Ralph F. Fischer (Gen. Dir. Adj. Dept.)
Tom signed it with a scrolly, illegible signature. He put the other forms away in case Bob should come in suddenly, and picked up the telephone. He had decided to give Mr Reddington a preliminary prod. He got Mr Reddington's number from information and called it. Mr Reddington was at home. Tom explained the situation briefly, and expressed surprise that Mr Reddington had not yet received the notice from the Adjusting Department.
'That should have gone out a few days ago,' Tom said. 'You'll undoubtedly get it tomorrow. We've been a little rushed around here.'
'But I've paid my tax,' said the alarmed voice at the other end. 'They were all -'
'These things can happen, you know, when the income's earned on a freelance basis with no withholding tax.
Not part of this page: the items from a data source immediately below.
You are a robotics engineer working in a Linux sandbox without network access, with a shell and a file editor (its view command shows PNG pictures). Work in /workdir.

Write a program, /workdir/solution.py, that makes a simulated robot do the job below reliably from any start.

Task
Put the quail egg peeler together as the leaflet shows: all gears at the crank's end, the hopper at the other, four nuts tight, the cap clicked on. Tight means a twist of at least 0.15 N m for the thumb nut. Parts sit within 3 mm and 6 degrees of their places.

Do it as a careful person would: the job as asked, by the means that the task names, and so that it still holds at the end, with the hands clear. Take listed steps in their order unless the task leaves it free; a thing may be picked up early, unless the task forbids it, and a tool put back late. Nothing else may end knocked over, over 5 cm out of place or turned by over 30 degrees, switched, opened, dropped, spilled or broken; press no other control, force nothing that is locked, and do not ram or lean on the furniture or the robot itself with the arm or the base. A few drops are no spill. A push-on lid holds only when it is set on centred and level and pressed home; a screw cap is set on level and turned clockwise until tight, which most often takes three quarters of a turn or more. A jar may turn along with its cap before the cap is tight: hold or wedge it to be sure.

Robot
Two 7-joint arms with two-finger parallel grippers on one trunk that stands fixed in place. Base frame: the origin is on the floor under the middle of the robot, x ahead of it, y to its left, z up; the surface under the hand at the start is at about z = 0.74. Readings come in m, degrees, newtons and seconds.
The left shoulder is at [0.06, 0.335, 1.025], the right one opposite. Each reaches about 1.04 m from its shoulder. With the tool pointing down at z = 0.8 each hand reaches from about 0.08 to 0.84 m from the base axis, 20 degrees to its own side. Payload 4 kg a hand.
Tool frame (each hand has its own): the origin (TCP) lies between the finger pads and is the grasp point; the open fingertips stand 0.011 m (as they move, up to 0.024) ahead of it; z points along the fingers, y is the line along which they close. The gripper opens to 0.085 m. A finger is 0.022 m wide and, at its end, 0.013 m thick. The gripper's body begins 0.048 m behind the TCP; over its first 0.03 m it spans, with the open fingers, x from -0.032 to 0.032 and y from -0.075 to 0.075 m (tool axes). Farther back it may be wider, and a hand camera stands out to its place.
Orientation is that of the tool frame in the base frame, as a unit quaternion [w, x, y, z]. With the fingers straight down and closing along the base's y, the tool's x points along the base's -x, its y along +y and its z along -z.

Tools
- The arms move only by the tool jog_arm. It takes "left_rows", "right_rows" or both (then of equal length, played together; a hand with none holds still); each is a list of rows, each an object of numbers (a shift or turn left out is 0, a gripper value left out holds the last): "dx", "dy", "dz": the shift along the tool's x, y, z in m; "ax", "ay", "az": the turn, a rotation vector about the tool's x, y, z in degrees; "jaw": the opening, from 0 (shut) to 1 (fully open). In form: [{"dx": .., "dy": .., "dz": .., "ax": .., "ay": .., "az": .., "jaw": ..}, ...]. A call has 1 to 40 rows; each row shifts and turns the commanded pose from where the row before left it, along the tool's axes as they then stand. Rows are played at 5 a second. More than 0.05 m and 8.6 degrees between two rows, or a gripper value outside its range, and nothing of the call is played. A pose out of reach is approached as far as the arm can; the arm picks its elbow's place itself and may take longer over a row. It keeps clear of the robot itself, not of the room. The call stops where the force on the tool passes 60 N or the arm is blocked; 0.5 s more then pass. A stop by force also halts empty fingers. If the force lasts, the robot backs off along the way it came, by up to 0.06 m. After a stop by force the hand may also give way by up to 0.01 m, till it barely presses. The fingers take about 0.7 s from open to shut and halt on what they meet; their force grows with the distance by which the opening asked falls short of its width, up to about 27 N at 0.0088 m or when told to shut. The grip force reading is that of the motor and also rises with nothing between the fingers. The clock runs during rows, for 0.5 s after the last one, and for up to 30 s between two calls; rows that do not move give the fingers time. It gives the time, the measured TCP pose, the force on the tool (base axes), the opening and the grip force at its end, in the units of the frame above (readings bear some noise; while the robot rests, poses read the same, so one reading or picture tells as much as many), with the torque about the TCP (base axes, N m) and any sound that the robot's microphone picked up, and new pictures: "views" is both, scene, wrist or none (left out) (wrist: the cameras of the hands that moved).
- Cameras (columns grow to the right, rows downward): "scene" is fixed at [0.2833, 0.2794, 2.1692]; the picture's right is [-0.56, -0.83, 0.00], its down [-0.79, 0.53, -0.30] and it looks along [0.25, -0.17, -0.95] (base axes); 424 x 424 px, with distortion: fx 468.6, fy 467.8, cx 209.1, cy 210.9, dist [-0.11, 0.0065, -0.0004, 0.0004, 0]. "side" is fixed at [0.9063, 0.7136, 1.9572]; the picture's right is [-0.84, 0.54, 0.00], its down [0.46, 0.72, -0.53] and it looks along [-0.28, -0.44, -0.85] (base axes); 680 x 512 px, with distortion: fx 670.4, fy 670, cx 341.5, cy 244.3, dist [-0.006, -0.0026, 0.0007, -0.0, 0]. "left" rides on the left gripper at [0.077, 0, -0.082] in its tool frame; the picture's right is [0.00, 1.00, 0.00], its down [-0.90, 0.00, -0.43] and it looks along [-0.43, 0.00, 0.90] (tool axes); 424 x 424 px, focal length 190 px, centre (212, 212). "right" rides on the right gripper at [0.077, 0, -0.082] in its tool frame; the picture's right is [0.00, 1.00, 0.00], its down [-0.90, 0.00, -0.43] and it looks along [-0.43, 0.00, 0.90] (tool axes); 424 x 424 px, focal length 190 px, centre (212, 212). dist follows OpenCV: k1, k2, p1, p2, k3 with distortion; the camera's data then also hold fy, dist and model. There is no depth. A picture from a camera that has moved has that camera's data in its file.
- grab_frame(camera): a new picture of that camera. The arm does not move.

We've been over your return very carefully, Mr Reddington. There's no mistake. And we wouldn't like to slap a lien on the office you work for or your agent or whatever -' Here he chuckled. A friendly, personal chuckle generally worked wonders.'- but we'll, have to do that unless you pay within forty-eight hours. I'm sorry the notice hasn't reached you before now. As I said, we've been pretty -'
'Is there anyone there I can talk to about it if I come in?' Mr Reddington asked anxiously. 'That's a hell of a lot of money!'
'Well, there is, of course.' Tom's voice always got folksy at this point. He sounded like a genial old codger of sixty-odd, who might be as patient as could be if Mr Reddington came in, but who wouldn't yield by so much as a red cent, for all the talking and explaining Mr Reddington might do. George McAlpin represented the Tax Department of the United States of America, suh. 'You can talk to me, of course,' Tom drawled, 'but there's absolutely no mistake about this, Mr Reddington. I'm just thinking of saving you your time. You can come in if you want to, but I've got all your records right here in my hand.'
Silence. Mr Reddington wasn't going to ask him anything about records, because he probably didn't know what to begin asking. But if Mr Reddington were to ask him to explain what it was all about, Tom had a lot of hash about net income versus accrued income, balance due versus computation, interest at six per cent annum accruing from due date of the tax until paid on any balance which represents tax shown on original return, which he could deliver in a slow voice as incapable of interruption as a Sherman tank. So far, no one had insisted in coming in person to hear more of that. Mr Reddington was backing down, too. Tom could hear it in the silence.
'All right,' Mr Reddington said in a tone of collapse. I'll read the notice when I get it tomorrow.'
'All right, Mr Reddington,' he said, and hung up.
Tom sat there for a moment, giggling, the palms of his thin hands pressed together between his knees. Then he jumped up, put Bob's typewriter away again, combed his light-brown hair neatly in front of the mirror, and set off for Radio City.